Oh, the places I'll go, the things I'll see. My overexcited brain is swirling. Brooklyn Flea! Doughnut Plant! Henri Bendel! Fifth Avenue! MoMA! The MoMA store! The Grand Central ceiling! Chinatown! Walking across the Brooklyn Bridge! Dim Sum! Central Park! And on. And on. It's on!

I have to find a place to capture all of these ideas and schemes as I daydream my way through the next few weeks. Although I wasn't looking forward to this trip initially, I certainly am now.

Hooray!




Saturday, March 26, 2011

DISTRACTIONS

The Internet is not good for my writing. Distractions incessantly ambush me.

I'm a tireless information junkie in a limitless digital library.

On the other hand, the Internet is an awesome resource for my writing. Help and inspiration are never more than a few keystrokes away.

Yet I can reduce this dilemma to a single question: do I want to be a consumer or producer of information?




Friday, March 25, 2011

WRITER'S ENVY

Let's start by admitting the obvious -- of course I am envious of writers.

But I want to be clear with myself -- what am I envious of?

I am envious of a writer's perseverance. Envious they give themselves time. Envious they give themselves permission. Envious they don't allow themselves to be sidetracked. Envious they call themselves "writers" and no one bats (or rolls) an eye. 

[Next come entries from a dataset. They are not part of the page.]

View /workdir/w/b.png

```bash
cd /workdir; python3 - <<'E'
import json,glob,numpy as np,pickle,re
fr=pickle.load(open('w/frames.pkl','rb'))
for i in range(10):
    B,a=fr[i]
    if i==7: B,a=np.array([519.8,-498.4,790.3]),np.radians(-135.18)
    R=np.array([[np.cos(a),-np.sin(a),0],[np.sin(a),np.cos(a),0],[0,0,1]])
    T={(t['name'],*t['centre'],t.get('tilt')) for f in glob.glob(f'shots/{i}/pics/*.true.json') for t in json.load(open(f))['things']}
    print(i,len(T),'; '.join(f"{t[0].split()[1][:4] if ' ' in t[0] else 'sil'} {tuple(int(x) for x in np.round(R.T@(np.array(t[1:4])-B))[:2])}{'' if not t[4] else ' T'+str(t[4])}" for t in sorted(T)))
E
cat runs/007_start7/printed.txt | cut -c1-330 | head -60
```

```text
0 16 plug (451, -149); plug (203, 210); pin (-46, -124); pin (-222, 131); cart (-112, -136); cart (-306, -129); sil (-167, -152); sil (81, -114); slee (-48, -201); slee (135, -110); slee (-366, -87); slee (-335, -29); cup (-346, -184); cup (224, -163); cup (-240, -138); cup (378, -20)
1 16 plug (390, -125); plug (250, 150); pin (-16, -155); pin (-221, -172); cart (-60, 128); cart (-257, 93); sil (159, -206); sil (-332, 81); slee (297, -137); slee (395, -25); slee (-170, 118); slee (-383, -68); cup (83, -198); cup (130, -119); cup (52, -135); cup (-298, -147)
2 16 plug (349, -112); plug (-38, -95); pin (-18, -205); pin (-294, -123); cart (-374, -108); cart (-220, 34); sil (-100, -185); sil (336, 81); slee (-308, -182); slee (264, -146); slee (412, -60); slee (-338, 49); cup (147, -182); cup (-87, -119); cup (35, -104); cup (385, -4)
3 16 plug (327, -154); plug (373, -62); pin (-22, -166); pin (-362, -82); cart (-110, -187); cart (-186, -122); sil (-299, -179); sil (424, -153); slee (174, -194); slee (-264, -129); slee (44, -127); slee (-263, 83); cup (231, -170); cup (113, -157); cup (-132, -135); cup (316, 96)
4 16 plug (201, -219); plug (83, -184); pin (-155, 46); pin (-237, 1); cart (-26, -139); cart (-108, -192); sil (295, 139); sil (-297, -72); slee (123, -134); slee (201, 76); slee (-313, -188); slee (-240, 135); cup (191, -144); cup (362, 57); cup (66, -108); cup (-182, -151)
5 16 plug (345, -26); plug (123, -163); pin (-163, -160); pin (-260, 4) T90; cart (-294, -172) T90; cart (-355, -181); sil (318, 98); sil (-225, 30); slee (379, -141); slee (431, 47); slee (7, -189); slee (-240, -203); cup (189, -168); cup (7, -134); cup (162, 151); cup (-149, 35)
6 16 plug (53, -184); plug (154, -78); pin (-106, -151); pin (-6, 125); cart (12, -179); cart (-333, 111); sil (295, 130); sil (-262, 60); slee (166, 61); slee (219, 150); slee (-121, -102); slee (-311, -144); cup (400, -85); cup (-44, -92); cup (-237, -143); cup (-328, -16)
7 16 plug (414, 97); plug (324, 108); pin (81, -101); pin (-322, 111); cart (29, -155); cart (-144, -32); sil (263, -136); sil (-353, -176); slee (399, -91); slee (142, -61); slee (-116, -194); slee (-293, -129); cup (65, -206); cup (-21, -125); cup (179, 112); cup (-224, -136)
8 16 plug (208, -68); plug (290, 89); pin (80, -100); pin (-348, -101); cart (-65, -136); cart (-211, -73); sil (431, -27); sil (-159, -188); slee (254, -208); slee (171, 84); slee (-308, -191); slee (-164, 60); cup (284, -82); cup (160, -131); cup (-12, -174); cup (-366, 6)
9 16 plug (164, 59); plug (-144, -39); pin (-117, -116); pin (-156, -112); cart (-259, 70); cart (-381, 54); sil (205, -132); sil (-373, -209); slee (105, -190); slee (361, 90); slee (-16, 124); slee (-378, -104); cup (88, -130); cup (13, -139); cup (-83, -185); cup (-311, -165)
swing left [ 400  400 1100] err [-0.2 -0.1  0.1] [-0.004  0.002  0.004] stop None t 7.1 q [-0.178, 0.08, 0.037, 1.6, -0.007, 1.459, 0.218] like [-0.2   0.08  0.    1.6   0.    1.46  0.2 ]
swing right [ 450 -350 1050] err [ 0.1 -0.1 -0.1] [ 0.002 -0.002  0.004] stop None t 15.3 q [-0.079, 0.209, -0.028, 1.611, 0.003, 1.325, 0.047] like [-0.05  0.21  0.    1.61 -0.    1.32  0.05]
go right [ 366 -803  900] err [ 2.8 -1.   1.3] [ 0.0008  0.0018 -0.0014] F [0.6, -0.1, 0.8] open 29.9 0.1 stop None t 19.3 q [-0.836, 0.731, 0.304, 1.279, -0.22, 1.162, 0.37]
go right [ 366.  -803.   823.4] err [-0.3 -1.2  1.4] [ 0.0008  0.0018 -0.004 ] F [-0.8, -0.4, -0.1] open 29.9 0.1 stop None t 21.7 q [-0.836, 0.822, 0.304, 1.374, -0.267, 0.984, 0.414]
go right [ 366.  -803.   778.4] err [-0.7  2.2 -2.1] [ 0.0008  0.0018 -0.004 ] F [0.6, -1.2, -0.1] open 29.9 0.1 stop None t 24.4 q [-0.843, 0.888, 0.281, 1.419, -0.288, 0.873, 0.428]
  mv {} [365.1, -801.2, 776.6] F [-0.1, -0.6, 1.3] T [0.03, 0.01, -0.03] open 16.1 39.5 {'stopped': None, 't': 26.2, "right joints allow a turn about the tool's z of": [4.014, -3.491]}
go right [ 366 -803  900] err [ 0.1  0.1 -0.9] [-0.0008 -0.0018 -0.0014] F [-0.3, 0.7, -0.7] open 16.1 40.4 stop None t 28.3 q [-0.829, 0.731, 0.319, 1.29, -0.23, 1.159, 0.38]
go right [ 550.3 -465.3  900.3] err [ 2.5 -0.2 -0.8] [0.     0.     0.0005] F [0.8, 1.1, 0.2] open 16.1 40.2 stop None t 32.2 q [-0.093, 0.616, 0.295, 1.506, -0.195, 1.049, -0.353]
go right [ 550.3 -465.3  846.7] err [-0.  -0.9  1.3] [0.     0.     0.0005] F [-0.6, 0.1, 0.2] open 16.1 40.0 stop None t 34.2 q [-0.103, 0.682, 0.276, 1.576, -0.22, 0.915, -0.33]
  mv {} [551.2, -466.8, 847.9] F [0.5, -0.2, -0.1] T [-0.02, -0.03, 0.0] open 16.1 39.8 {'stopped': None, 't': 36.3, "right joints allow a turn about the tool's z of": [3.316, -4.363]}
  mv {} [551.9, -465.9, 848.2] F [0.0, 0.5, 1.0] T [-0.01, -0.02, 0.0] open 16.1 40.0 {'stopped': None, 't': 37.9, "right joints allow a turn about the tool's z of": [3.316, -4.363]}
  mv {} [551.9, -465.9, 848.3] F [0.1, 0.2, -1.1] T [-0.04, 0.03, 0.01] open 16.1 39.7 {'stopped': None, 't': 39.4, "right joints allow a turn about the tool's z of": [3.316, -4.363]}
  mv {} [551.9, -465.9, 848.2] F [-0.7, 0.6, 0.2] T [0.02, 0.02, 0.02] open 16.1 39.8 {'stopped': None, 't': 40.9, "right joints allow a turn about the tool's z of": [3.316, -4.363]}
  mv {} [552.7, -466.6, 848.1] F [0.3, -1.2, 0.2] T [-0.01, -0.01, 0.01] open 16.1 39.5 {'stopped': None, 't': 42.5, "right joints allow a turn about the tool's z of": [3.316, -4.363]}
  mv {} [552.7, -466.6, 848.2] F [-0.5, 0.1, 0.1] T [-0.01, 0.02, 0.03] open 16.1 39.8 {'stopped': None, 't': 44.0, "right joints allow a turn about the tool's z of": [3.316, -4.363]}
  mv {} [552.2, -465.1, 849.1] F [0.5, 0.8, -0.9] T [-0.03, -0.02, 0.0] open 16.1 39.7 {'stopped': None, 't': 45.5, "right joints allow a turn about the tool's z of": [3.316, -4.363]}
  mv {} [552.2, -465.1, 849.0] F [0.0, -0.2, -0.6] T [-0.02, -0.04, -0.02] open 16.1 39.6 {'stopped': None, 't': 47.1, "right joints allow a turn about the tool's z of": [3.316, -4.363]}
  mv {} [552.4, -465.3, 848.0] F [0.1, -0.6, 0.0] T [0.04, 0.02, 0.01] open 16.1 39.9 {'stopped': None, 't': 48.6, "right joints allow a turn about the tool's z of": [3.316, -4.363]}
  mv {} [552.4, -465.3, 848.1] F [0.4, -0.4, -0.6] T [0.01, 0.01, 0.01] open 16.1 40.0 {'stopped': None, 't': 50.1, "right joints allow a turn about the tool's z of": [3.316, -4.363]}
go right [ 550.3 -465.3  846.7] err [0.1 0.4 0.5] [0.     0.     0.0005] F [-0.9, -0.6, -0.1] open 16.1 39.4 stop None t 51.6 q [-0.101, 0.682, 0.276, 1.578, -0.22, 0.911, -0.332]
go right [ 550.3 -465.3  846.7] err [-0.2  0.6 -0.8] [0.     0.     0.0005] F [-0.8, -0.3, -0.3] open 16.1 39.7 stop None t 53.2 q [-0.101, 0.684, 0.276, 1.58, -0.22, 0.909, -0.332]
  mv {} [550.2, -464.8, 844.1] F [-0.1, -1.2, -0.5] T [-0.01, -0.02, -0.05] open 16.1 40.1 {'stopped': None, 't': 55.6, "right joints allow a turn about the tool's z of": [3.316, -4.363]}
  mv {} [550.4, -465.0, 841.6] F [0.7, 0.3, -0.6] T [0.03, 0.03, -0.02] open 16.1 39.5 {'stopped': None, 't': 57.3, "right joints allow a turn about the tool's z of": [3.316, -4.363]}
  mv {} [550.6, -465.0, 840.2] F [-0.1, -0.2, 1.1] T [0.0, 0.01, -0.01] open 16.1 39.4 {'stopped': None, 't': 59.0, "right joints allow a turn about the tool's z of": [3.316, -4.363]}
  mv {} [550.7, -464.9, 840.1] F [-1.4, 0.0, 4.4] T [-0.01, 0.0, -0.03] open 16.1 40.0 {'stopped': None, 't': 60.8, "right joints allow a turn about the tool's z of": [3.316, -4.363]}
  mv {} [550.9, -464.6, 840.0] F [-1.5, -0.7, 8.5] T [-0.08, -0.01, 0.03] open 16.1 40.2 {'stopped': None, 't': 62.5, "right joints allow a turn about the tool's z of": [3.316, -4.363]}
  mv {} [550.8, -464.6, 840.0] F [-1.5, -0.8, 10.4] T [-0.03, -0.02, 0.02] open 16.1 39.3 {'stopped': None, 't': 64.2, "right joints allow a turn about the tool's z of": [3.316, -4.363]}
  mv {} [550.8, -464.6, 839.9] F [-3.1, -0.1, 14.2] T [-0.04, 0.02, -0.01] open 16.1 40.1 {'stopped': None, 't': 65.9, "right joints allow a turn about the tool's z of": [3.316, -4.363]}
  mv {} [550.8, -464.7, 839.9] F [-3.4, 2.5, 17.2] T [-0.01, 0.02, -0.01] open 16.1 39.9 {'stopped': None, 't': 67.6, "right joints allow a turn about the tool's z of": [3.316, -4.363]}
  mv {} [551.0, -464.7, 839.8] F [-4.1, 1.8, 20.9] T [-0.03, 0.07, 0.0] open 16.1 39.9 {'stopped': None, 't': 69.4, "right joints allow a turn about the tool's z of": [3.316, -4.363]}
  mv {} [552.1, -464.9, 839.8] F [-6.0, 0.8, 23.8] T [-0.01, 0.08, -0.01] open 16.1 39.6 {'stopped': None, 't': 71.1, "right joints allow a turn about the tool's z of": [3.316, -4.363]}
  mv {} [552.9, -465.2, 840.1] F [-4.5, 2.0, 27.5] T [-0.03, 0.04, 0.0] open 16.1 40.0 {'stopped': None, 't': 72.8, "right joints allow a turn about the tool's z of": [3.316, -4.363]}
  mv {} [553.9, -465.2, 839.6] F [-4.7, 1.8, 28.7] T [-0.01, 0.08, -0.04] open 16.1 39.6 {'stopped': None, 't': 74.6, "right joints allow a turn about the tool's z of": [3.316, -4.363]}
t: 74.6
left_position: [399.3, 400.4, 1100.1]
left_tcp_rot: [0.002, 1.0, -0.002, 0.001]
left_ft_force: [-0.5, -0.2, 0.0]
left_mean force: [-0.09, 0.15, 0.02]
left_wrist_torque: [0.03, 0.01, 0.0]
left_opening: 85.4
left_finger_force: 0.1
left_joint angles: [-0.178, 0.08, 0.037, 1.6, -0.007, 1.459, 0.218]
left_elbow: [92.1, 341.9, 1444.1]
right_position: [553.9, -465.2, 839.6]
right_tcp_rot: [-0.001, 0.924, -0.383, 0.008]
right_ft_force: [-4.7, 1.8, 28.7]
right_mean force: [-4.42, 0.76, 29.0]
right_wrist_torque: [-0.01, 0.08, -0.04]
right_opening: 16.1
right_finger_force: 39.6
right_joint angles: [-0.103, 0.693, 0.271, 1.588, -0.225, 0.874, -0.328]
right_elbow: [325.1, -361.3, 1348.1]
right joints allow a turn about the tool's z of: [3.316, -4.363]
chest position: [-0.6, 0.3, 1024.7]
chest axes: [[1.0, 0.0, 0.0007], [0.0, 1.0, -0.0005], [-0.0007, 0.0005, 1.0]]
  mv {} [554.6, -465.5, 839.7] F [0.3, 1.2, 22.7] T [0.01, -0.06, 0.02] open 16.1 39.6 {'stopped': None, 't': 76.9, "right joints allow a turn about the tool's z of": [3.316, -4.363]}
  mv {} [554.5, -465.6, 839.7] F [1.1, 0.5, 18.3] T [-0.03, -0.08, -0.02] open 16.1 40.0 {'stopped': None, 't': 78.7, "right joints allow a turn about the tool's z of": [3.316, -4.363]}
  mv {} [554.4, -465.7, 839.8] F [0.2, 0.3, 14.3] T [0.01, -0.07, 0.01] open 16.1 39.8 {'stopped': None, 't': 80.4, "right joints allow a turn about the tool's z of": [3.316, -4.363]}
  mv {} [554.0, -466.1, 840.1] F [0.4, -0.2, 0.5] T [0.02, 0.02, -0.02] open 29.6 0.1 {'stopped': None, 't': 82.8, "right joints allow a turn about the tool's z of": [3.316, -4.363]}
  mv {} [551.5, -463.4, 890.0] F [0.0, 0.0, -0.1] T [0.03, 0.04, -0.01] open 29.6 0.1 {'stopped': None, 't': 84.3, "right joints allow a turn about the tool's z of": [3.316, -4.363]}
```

A cynical friend loves to drunkenly reiterate that most writers' successes are unmerited; they get published only because of "who they know." I've never fallen for this notion -- even though there's some truth to it. Having friends in your "business" (whatever it may be) is never a bad thing; however, if you aren't at least a very good writer, you're not going to get far.

I don't feel envious of talent, which is, to a large extent, out of our control. I am envious of "stick-to-itiveness" and fearlessness. And these are qualities I can control.








Thursday, March 24, 2011

ANOTHER RETURN

Once more, I am here.

Reconsidering (again) my daily writing practice.

The words come in fits and spurts; the desire to write is always lurking nearby -- a "should," a "could," a "must," a "can't."

All or nothing -- all at once.

(It's so easy to get distracted.)

It's so hard to come back.

I sit in my office among overflowing bookshelves.

Books about writing surround me. Occasionally, I pick one up. Last night was Dennis Palumbo's Writing from the Inside Out's turn.

Palumbo didn't blow me away with anything groundbreaking. He firmly but kindly reminded me of the oldies but goodies I need to re-hear from time to time (time after time).

But he did talk about something that "got to me" -- the acknowledgement of fear. So much of writing (and not writing) revolves around fear. Just typing these words makes me a little bit dizzy because I don't really want to face my fears.

What I think writing requires: 


Being gentle with yourself and others, taking care of yourself, being really quiet, paying careful attention, listening, observing, not judging, not easily becoming frustrated, not easily becoming distracted, not being out of touch with oneself. 

Not constantly giving in to the allure and attractions of all that distracts you from your very simple and wonderful self. 

Not knowing how to balance all that I want, I sit and think about re-starting the daily writing habit; after all, that's why I created this blog. Although I keep changing its identity, it remains proof my my creative wanderings, meanderings, and returns.